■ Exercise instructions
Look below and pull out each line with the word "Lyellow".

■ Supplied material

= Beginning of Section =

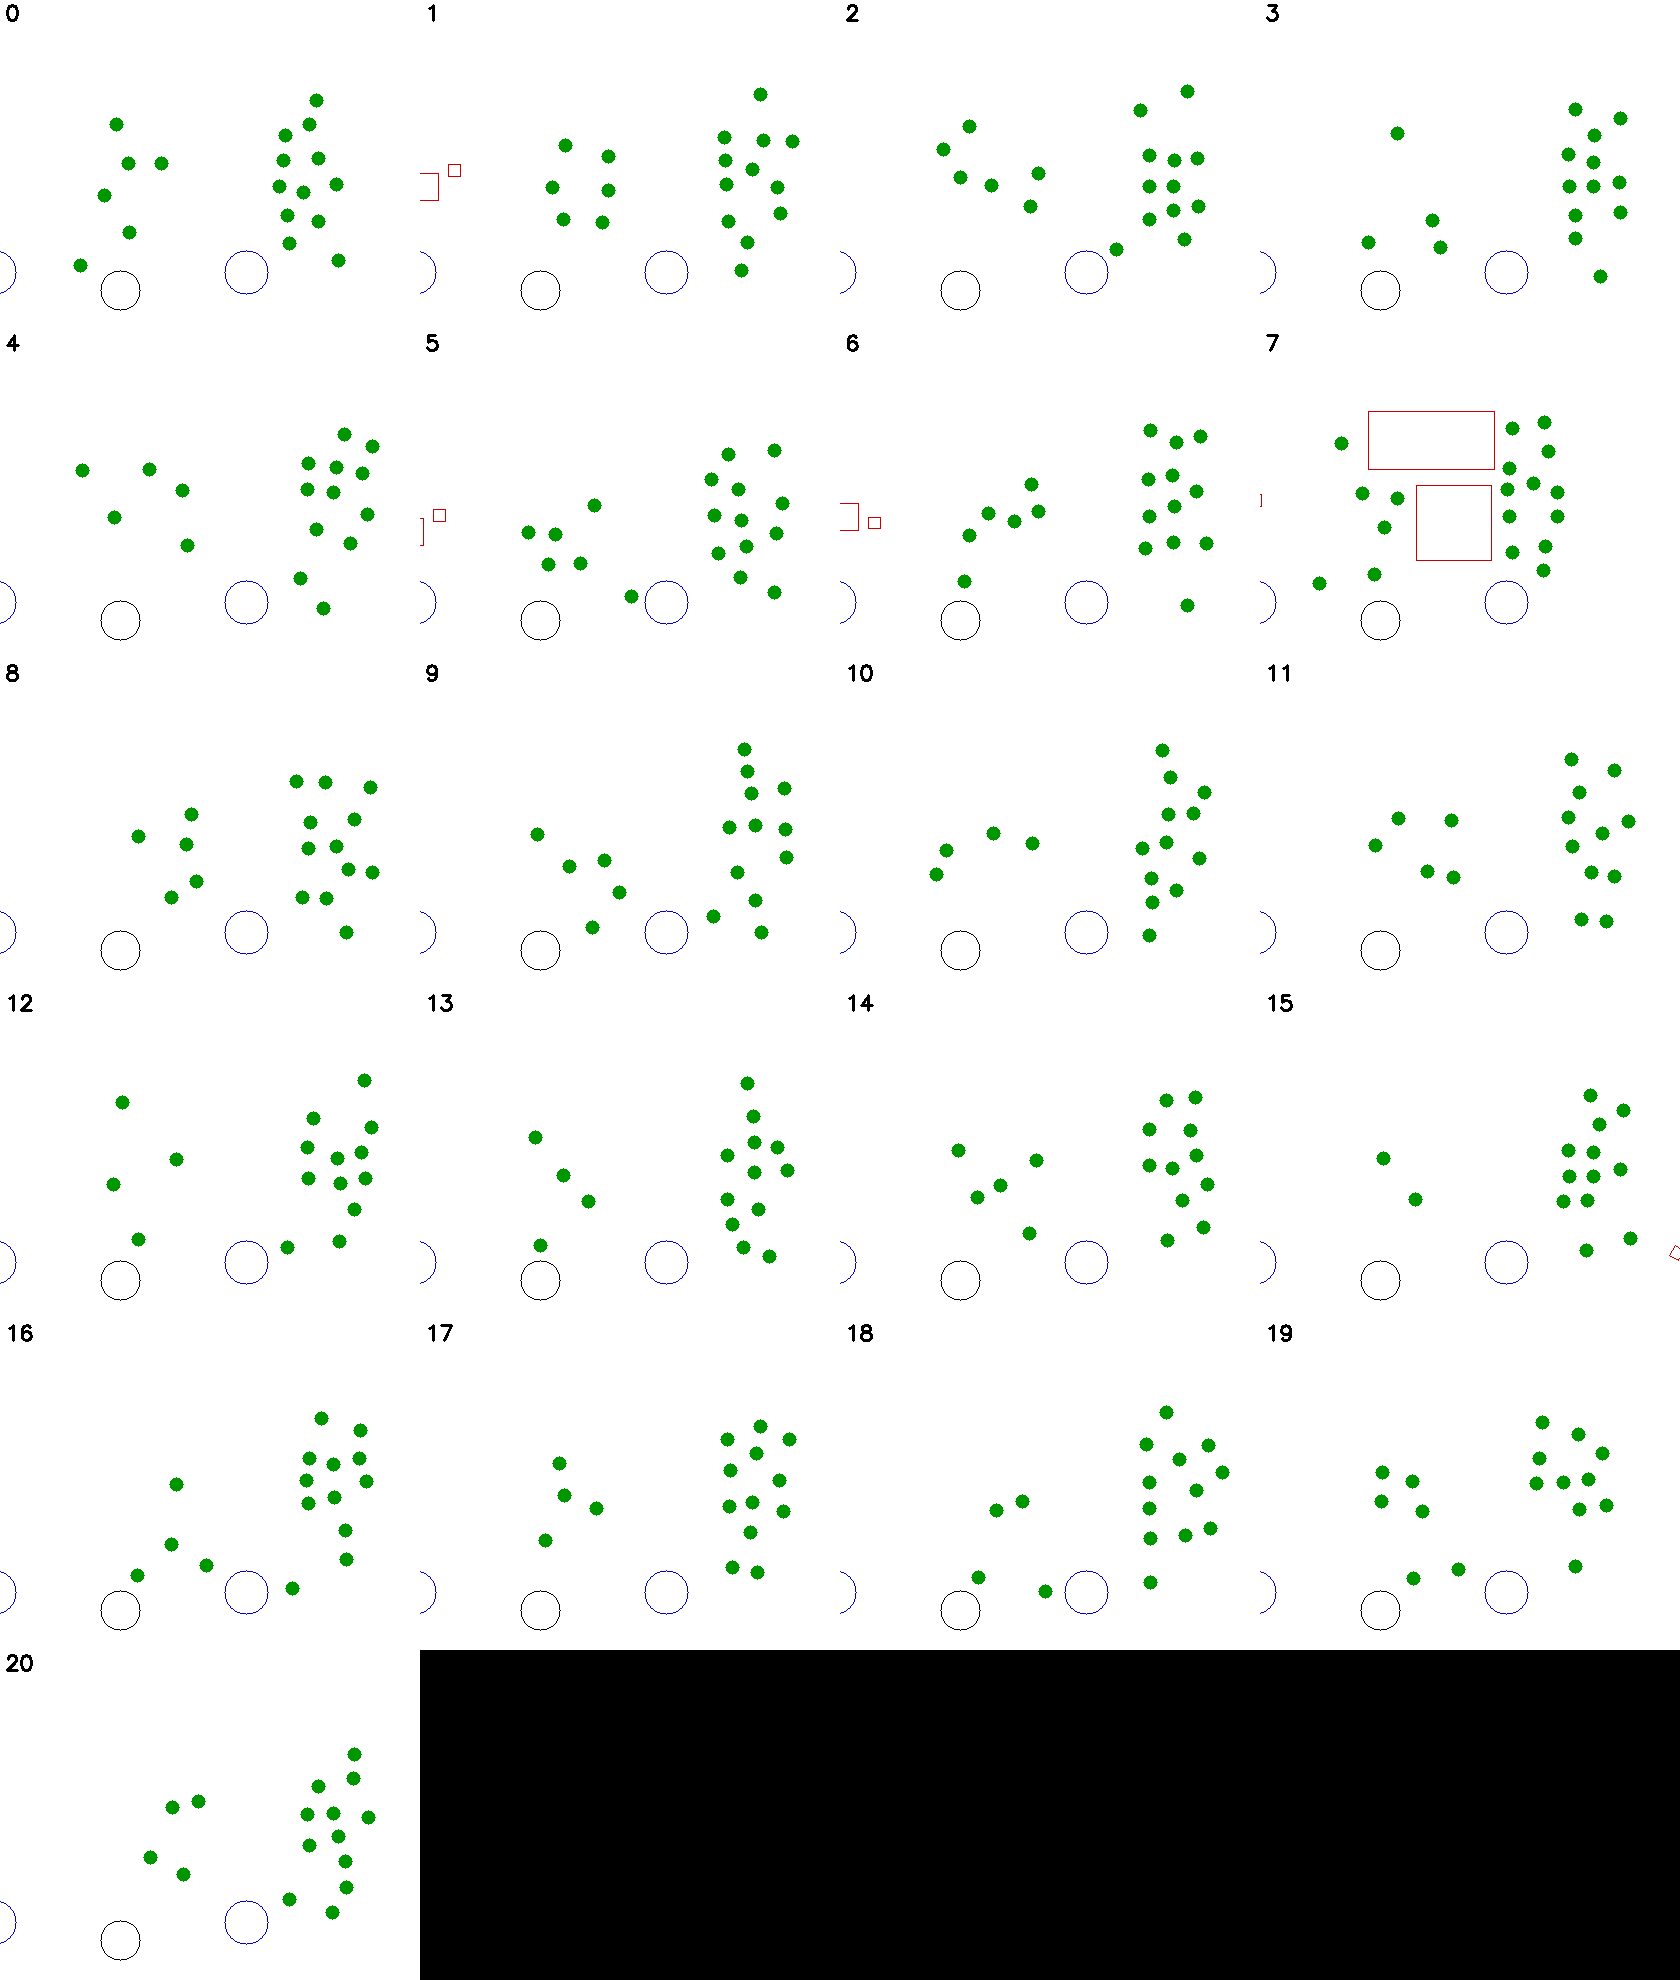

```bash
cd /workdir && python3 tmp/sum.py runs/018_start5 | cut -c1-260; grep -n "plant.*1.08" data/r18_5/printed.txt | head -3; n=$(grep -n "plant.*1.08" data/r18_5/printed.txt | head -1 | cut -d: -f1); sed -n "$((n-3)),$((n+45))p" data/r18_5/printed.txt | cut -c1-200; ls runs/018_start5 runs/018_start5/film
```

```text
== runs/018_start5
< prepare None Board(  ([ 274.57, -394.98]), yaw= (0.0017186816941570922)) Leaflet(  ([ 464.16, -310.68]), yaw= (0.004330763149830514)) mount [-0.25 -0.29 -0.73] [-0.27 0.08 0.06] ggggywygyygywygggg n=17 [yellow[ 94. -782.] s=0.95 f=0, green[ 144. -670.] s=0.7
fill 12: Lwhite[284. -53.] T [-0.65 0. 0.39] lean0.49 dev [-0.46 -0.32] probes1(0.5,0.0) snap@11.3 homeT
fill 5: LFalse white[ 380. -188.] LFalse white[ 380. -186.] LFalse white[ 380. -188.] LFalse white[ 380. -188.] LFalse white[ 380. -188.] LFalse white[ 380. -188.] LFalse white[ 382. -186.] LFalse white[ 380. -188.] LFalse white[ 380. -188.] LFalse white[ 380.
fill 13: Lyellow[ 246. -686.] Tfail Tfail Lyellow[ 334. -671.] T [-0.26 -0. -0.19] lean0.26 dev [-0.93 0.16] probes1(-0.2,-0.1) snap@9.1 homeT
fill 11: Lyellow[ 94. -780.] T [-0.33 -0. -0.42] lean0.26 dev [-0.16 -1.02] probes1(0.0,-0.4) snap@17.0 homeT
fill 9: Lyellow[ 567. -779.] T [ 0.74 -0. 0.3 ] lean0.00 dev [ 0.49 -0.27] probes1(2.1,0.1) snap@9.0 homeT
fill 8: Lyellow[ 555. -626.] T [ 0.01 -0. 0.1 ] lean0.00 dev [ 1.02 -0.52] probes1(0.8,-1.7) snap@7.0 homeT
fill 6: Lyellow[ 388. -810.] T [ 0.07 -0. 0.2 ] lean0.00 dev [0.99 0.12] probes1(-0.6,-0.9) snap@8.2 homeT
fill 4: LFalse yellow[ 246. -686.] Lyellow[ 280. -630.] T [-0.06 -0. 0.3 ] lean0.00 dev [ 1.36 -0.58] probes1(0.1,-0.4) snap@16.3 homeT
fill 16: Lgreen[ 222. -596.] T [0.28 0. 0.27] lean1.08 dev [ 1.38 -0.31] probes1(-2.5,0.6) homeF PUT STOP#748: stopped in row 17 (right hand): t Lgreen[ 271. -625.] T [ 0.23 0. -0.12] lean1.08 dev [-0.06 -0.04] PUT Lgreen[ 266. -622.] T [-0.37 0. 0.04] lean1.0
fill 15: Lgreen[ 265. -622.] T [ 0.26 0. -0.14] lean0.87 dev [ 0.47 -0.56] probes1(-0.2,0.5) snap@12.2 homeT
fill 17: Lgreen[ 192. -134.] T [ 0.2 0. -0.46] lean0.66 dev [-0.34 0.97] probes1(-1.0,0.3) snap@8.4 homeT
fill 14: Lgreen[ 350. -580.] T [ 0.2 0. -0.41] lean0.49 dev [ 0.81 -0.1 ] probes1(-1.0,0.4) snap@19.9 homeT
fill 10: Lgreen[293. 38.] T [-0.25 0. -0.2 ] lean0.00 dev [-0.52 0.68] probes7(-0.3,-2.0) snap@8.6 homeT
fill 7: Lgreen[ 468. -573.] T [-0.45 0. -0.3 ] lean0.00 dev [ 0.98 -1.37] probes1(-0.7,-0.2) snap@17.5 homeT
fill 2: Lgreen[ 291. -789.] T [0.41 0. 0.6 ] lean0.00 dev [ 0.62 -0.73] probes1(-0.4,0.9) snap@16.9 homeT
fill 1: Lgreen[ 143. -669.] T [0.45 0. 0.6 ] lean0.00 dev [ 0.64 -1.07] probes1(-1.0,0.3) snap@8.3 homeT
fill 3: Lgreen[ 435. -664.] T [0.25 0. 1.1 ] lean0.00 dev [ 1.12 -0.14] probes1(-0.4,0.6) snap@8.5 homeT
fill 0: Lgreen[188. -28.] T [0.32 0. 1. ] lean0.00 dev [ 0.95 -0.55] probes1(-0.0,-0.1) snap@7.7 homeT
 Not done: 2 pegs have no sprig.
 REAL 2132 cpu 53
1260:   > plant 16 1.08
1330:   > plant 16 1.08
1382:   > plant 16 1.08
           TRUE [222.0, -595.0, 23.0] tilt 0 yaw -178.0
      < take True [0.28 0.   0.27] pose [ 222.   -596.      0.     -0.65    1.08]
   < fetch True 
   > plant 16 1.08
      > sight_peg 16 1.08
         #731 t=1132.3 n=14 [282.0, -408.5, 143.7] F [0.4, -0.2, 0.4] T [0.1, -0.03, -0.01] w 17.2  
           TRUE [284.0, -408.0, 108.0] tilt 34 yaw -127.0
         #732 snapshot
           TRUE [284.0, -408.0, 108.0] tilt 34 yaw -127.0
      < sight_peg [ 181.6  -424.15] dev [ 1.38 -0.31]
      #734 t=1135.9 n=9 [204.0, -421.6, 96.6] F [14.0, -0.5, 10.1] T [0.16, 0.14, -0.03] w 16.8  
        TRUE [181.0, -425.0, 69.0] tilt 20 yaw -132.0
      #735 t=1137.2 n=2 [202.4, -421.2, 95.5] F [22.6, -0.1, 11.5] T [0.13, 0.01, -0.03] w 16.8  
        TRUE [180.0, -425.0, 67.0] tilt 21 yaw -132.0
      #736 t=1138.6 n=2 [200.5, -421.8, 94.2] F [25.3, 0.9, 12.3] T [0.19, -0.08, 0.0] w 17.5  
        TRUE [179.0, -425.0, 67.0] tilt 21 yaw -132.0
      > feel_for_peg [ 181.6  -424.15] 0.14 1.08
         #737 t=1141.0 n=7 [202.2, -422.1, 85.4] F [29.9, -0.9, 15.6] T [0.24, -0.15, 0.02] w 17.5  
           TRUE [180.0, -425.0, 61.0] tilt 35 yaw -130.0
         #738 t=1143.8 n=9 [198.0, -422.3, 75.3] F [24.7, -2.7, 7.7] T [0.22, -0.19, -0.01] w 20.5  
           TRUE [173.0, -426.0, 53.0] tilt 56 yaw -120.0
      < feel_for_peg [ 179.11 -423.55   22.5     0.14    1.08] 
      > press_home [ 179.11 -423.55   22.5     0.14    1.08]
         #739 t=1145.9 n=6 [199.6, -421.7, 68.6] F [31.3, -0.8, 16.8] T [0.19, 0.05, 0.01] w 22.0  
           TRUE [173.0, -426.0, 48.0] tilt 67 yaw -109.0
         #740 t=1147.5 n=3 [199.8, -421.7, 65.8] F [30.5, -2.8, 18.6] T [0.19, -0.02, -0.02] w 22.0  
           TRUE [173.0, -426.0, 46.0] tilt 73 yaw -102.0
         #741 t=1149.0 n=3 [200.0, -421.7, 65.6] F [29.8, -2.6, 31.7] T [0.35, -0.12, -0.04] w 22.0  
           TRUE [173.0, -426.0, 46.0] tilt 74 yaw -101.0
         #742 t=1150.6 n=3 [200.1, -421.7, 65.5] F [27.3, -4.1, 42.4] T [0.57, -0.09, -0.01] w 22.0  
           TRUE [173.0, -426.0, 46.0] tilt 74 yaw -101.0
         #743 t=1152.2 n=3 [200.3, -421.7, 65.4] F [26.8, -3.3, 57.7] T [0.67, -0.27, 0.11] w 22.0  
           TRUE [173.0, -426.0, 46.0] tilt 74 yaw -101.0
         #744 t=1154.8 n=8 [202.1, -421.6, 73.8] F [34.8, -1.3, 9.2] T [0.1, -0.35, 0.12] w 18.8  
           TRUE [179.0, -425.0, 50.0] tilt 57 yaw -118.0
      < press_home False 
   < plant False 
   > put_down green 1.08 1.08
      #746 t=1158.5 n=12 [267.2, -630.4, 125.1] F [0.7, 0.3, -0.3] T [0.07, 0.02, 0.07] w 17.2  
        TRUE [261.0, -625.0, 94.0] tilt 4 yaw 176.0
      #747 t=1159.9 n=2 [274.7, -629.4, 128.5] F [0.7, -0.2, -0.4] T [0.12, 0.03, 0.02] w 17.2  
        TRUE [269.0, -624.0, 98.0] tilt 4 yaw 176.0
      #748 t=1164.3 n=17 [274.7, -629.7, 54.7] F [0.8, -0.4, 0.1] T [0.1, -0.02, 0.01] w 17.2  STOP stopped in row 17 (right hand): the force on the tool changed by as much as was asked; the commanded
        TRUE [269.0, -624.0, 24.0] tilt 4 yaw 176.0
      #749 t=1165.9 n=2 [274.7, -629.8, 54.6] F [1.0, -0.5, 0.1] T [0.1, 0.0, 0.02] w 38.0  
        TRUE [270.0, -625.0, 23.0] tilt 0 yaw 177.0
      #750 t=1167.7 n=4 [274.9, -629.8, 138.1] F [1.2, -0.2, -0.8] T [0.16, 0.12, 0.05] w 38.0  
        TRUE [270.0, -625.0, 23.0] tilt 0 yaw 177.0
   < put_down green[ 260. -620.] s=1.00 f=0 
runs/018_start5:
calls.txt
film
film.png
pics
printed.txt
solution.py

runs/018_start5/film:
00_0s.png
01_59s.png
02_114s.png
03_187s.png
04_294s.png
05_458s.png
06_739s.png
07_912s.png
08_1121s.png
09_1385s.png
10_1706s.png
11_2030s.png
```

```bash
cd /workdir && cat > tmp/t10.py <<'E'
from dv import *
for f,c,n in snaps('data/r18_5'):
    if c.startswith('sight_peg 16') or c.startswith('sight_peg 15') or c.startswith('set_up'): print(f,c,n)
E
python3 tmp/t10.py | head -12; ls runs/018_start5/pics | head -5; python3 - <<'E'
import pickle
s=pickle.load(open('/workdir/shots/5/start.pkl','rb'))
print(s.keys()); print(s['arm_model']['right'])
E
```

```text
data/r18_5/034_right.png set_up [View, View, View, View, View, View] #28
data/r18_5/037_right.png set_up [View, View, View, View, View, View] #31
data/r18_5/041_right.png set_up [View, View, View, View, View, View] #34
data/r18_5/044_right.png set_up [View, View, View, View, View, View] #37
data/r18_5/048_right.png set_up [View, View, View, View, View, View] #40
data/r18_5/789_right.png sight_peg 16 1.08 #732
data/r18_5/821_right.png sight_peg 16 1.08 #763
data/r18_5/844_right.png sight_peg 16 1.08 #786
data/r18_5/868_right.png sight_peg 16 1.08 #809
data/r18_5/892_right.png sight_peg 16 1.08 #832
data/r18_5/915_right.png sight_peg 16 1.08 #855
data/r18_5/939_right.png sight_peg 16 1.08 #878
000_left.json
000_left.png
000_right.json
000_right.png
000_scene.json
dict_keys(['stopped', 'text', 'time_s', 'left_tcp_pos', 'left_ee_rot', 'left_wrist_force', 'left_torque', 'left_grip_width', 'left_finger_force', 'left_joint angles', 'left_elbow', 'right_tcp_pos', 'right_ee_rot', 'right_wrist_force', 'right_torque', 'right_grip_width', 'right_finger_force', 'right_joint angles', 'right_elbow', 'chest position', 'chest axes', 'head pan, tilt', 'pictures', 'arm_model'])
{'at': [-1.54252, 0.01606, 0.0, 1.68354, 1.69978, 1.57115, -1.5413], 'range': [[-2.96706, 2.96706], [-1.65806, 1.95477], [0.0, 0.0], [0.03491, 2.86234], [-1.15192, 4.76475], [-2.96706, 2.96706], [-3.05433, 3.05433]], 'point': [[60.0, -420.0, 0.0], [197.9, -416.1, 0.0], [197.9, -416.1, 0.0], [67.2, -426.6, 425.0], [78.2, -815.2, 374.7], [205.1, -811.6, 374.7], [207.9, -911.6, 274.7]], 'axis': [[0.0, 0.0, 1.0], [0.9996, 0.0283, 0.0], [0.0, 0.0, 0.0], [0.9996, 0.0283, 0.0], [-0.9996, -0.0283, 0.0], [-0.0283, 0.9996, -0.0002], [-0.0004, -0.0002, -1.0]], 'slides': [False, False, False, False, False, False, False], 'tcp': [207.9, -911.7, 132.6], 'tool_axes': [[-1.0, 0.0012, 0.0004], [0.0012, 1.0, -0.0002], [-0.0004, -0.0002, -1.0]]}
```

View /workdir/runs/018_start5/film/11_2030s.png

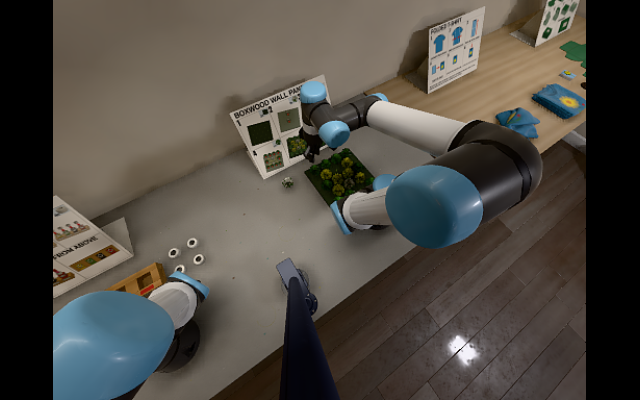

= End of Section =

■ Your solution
fill 13: Lyellow[ 246. -686.] Tfail Tfail Lyellow[ 334. -671.] T [-0.26 -0. -0.19] lean0.26 dev [-0.93 0.16] probes1(-0.2,-0.1) snap@9.1 homeT
fill 11: Lyellow[ 94. -780.] T [-0.33 -0. -0.42] lean0.26 dev [-0.16 -1.02] probes1(0.0,-0.4) snap@17.0 homeT
fill 9: Lyellow[ 567. -779.] T [ 0.74 -0. 0.3 ] lean0.00 dev [ 0.49 -0.27] probes1(2.1,0.1) snap@9.0 homeT
fill 8: Lyellow[ 555. -626.] T [ 0.01 -0. 0.1 ] lean0.00 dev [ 1.02 -0.52] probes1(0.8,-1.7) snap@7.0 homeT
fill 6: Lyellow[ 388. -810.] T [ 0.07 -0. 0.2 ] lean0.00 dev [0.99 0.12] probes1(-0.6,-0.9) snap@8.2 homeT
fill 4: LFalse yellow[ 246. -686.] Lyellow[ 280. -630.] T [-0.06 -0. 0.3 ] lean0.00 dev [ 1.36 -0.58] probes1(0.1,-0.4) snap@16.3 homeT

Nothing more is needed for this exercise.